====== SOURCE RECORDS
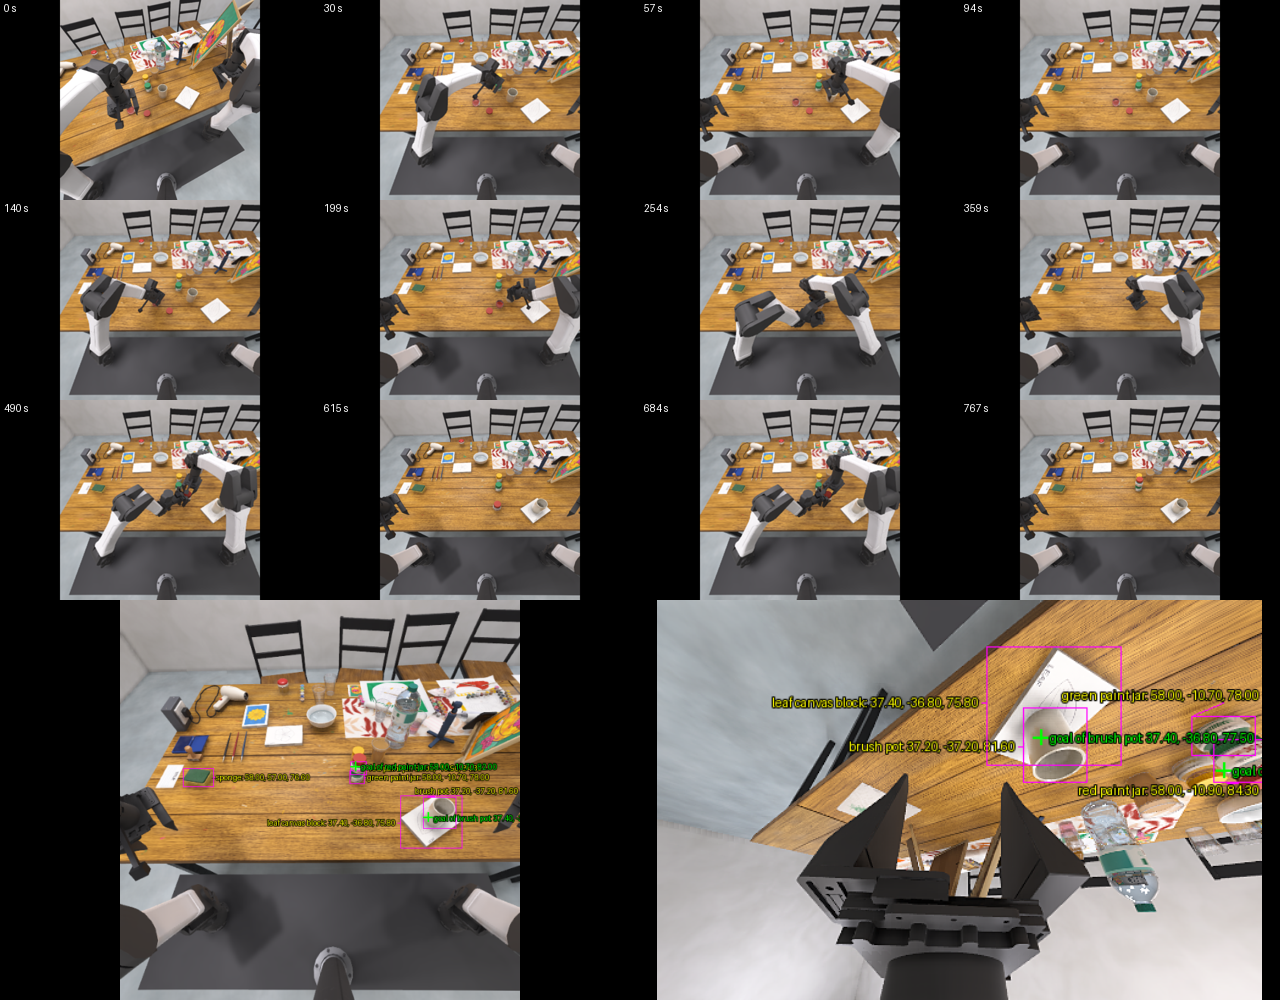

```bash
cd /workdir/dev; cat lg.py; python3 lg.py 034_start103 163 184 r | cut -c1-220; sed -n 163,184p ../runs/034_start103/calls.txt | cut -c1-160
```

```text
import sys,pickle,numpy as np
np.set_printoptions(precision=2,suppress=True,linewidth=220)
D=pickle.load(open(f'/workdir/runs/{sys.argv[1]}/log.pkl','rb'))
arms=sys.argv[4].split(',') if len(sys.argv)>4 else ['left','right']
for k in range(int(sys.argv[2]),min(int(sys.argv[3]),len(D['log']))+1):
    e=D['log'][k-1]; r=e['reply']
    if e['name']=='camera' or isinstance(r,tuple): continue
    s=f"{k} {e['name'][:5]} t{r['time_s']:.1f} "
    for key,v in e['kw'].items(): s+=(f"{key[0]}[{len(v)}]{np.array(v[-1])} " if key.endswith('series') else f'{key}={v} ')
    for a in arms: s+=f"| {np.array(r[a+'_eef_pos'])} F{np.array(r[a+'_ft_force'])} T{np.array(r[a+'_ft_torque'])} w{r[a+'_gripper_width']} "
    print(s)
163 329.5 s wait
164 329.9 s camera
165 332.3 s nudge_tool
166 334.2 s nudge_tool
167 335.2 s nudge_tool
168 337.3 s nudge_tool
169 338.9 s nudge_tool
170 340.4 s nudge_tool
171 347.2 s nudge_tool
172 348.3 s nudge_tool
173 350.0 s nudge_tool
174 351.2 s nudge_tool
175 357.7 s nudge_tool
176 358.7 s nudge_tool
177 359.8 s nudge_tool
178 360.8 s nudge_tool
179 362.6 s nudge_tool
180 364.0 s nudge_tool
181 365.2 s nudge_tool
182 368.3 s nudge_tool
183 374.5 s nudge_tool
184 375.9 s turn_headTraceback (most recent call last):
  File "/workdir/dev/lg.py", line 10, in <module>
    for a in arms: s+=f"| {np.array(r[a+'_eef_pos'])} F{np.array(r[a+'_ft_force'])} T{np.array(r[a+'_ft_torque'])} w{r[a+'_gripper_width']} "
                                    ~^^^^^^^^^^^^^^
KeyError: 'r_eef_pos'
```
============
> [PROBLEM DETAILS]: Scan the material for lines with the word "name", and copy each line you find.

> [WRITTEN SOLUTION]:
    if e['name']=='camera' or isinstance(r,tuple): continue
    s=f"{k} {e['name'][:5]} t{r['time_s']:.1f} "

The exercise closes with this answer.